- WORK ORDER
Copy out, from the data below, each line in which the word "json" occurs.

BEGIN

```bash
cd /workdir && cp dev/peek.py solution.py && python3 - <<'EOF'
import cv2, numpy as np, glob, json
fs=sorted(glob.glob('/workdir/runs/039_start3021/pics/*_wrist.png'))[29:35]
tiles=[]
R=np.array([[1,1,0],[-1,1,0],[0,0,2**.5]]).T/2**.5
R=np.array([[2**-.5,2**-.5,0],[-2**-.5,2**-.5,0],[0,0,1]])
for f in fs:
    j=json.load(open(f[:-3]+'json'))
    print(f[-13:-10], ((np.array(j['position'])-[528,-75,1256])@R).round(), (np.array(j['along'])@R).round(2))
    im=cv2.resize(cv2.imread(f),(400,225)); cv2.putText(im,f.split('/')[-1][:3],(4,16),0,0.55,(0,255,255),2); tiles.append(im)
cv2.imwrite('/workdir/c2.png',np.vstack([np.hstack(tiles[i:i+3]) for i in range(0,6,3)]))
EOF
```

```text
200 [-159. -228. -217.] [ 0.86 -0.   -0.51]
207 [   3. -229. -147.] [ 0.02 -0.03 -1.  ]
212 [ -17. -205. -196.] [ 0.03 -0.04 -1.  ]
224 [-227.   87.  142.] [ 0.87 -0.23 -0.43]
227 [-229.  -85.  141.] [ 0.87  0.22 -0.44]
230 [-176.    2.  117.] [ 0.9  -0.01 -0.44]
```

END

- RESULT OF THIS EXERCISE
import cv2, numpy as np, glob, json
    j=json.load(open(f[:-3]+'json'))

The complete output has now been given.